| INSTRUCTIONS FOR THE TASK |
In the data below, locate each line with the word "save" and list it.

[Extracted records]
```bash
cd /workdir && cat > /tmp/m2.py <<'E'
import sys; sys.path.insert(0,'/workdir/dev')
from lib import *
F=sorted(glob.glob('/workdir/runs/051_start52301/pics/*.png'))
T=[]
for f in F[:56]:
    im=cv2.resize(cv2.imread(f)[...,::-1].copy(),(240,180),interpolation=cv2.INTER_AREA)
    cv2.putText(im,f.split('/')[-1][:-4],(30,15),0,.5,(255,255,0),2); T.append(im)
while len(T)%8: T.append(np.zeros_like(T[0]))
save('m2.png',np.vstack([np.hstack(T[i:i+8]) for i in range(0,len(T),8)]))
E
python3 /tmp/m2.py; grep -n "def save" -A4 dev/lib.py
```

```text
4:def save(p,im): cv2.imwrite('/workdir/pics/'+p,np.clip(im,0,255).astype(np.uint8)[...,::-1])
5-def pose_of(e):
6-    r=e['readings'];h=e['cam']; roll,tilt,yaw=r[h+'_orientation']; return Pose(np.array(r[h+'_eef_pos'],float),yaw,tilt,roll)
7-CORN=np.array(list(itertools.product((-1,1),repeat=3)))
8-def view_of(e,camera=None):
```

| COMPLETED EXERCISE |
save('m2.png',np.vstack([np.hstack(T[i:i+8]) for i in range(0,len(T),8)]))
python3 /tmp/m2.py; grep -n "def save" -A4 dev/lib.py
4:def save(p,im): cv2.imwrite('/workdir/pics/'+p,np.clip(im,0,255).astype(np.uint8)[...,::-1])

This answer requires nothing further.